Pressed on caveats, Fitzgerald added a plain-English qualifier: “disabled block/shred limits, and it’s a burst not sustained. have several long-term perf improvements squashed on top of scheduler-bindings to make this happen.” The exchange underscored that this is a laboratory datapoint, not a network-wide throughput number.
Under the hood, the Agave test hints at where performance headroom is being unlocked. “Scheduler-bindings” — a forthcoming extension that lets validators plug in custom block-packing logic without forking core — has been on Anza’s public roadmap since May. Recent Agave 2.3 literature also details a revamped TPU client (“tpu-client-next”), AccountsDB I/O reductions, a greedy scheduler, and snapshot/gossip improvements, all of which cut real-world overhead even if they don’t show up in synthetic peaks one-for-one.

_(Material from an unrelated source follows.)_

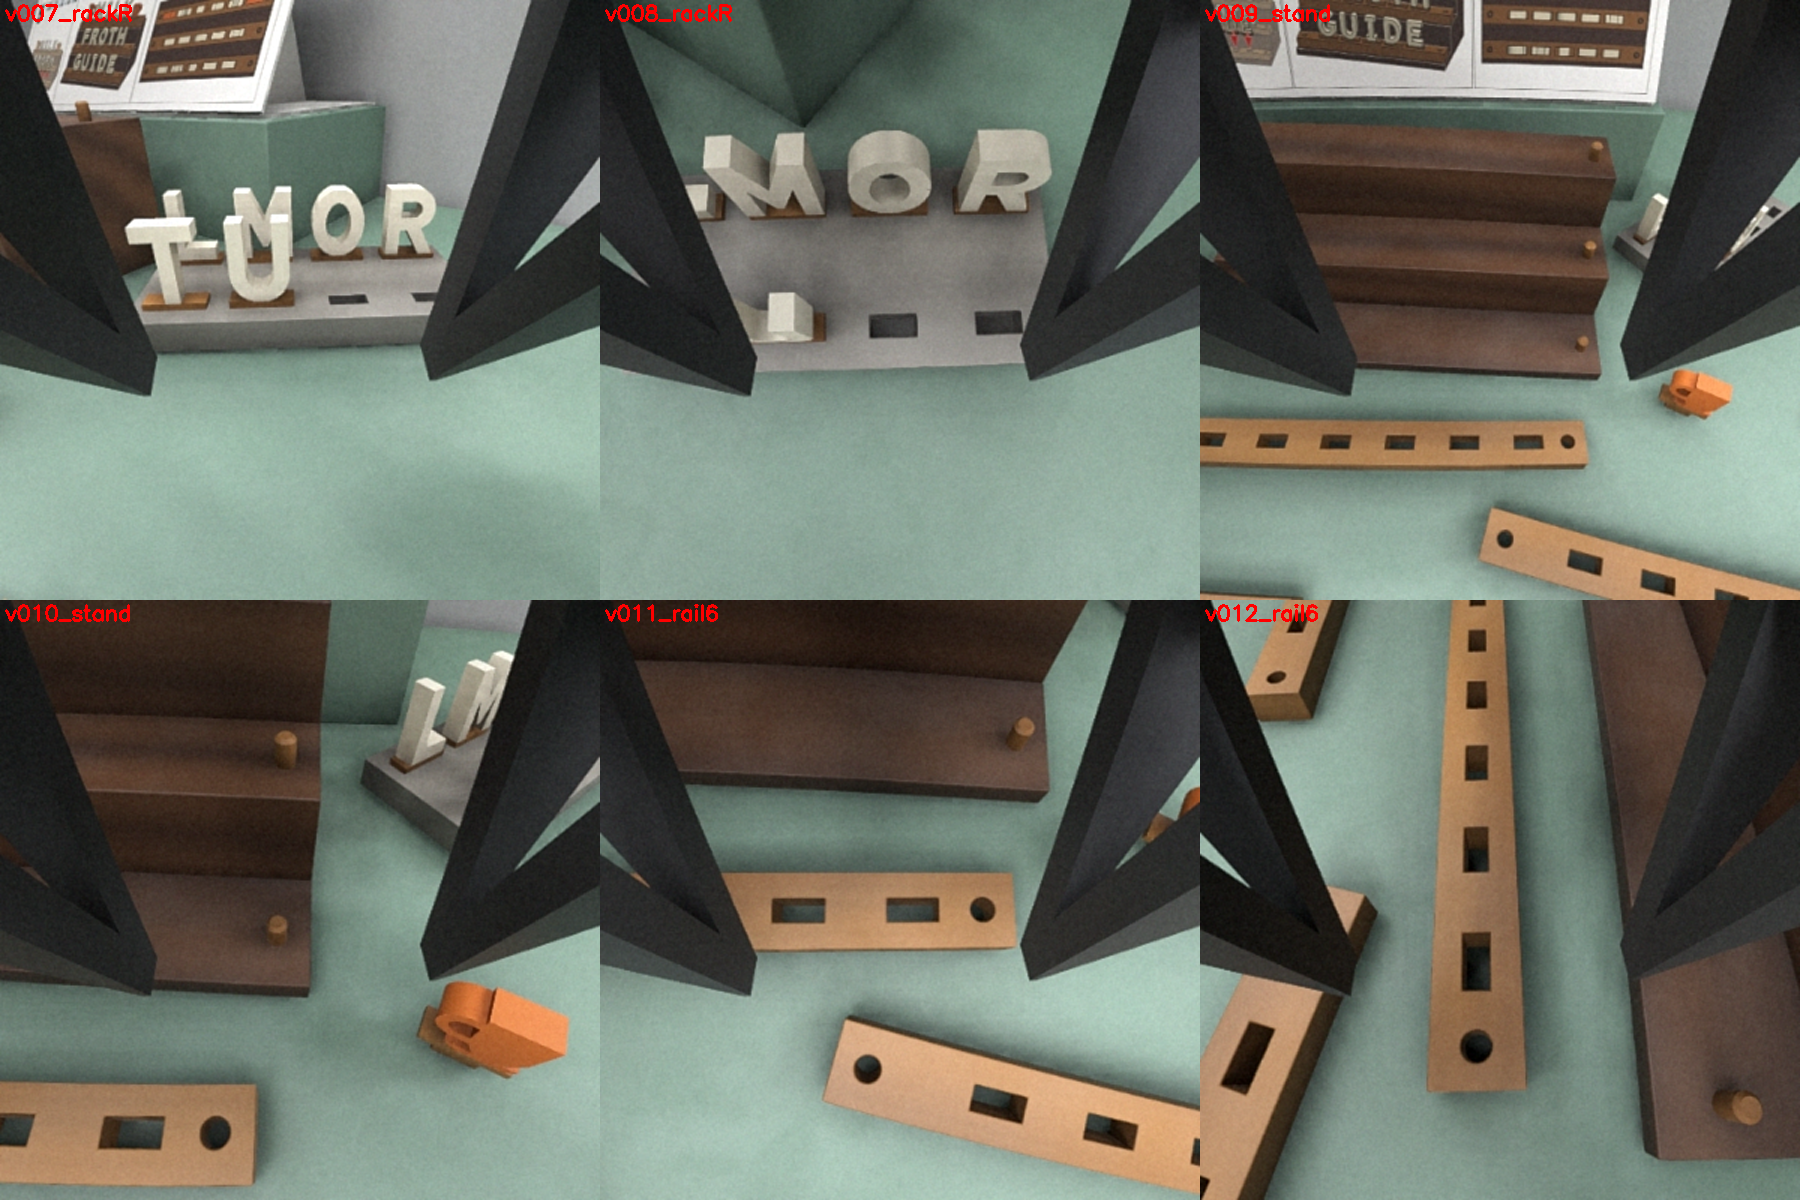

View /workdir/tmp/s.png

The obvious question is what the 1.1M TPS burst actually means for users. Synthetic single-node tests measure raw execution and scheduling throughput with some guardrails temporarily lifted; they do not translate linearly to mainnet capacity, which is bounded by network propagation, signature verification, scheduler policy, and economic constraints. Still, the number is directionally consistent with the network’s trajectory. Earlier this month, independent experiments observed six-figure TPS bursts on mainnet under heavy program-call load — a separate datapoint that, taken together with Agave’s lab figure, reinforces the pace of optimization across both client and protocol layers.
At press time, SOL traded at $207.86.